A high ranking male banker, a junior female colleague, a New York hotel bar and an event that nobody will talk about in public, but which has profound career consequences. It’s a story familiar to anyone in the industry who has been around for a while and listened to the gossip. The difference is, 2018 seems to be the year in which the career consequences are affecting the men too. Bloomberg is reporting – cautiously, but with quite a bit of specific detail – that when Thibaut de Roux, HSBC’s former head of Global Markets, left his job in September, he was under investigation over an allegation considered serious enough to have been reported to the Financial Conduct Agency. Bloomberg cites "inappropriate conduct." All the bank will say is that “an allegation was made against an individual” and that they “dealt with it directly, robustly and appropriately”.
Far worse events have happened in the recent past. Credit Suisse fired two employees from their London office this year over allegations of sexual assault going back to 2010 which came to light as a result of a #MeToo letter, while a senior employee at UBS is alleged to have raped a trainee in 2017. (We should make it clear that at present there’s no suggestion been made that the HSBC case involved criminal behaviour; the complaint was apparently made to HR this summer, but it’s not clear what period it relates to).

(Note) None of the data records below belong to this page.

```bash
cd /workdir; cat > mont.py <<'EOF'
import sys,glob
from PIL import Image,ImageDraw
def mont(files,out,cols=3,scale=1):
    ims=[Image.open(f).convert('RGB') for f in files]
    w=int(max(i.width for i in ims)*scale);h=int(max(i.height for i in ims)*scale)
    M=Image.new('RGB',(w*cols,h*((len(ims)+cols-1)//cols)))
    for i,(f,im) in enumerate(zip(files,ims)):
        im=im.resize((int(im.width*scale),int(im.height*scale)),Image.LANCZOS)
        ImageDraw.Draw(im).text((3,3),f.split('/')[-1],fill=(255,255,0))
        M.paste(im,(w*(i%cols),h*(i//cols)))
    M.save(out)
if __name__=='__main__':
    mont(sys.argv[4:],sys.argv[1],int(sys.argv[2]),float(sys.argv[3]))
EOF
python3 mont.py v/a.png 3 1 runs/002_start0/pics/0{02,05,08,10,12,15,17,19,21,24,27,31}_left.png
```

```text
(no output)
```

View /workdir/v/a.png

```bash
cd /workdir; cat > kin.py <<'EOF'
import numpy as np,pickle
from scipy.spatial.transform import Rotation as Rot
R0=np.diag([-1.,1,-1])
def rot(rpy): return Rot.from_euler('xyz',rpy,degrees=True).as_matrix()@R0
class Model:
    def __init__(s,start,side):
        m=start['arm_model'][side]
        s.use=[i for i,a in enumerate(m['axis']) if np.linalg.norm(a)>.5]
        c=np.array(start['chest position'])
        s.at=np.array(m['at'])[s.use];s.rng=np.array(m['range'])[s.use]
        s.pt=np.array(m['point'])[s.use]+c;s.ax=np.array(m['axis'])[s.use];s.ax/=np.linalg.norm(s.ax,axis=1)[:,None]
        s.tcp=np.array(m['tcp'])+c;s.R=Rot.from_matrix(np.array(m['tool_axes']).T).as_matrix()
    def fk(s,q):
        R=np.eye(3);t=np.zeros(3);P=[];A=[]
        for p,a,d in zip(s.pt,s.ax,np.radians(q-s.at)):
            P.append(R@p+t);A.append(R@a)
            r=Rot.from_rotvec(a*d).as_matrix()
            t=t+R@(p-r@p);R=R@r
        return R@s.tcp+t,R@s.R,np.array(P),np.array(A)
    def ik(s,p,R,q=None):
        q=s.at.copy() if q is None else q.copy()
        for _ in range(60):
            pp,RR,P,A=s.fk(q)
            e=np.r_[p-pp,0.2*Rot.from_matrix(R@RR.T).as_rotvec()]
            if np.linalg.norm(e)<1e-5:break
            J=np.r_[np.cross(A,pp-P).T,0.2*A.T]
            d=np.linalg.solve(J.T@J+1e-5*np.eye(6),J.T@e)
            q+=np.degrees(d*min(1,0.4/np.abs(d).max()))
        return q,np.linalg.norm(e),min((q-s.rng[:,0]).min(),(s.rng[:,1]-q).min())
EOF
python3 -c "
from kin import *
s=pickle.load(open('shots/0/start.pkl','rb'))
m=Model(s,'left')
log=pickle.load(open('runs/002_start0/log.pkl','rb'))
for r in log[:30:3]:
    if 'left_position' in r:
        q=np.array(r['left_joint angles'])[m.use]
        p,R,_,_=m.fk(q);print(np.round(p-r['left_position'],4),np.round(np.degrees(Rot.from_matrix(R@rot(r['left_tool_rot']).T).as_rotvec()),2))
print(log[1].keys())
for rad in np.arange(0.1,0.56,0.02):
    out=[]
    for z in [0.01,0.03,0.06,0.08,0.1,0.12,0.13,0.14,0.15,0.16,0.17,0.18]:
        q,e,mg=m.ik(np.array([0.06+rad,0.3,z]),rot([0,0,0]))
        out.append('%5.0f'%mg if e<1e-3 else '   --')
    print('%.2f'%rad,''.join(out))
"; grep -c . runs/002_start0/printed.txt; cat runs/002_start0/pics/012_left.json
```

The human resources functions of the banking industry, more used to dealing with bonus contracts and high-level team moves, seem to be struggling to keep up with things. Uncertain about what they ought to do and how cases need to be investigated, managers are starting to kick things up to the regulator in order to cover their backs. It seems somehow counterintuitive for a financial supervisor to also become the de facto #MeToo authority for the financial sector, but the FCA appears to be willing to take on this role. In the case of the UBS allegations, for example, they are actually investigating the bank for failing to keep them informed, suggesting that this might have been a breach of UBS’ duty to be transparent to the regulator.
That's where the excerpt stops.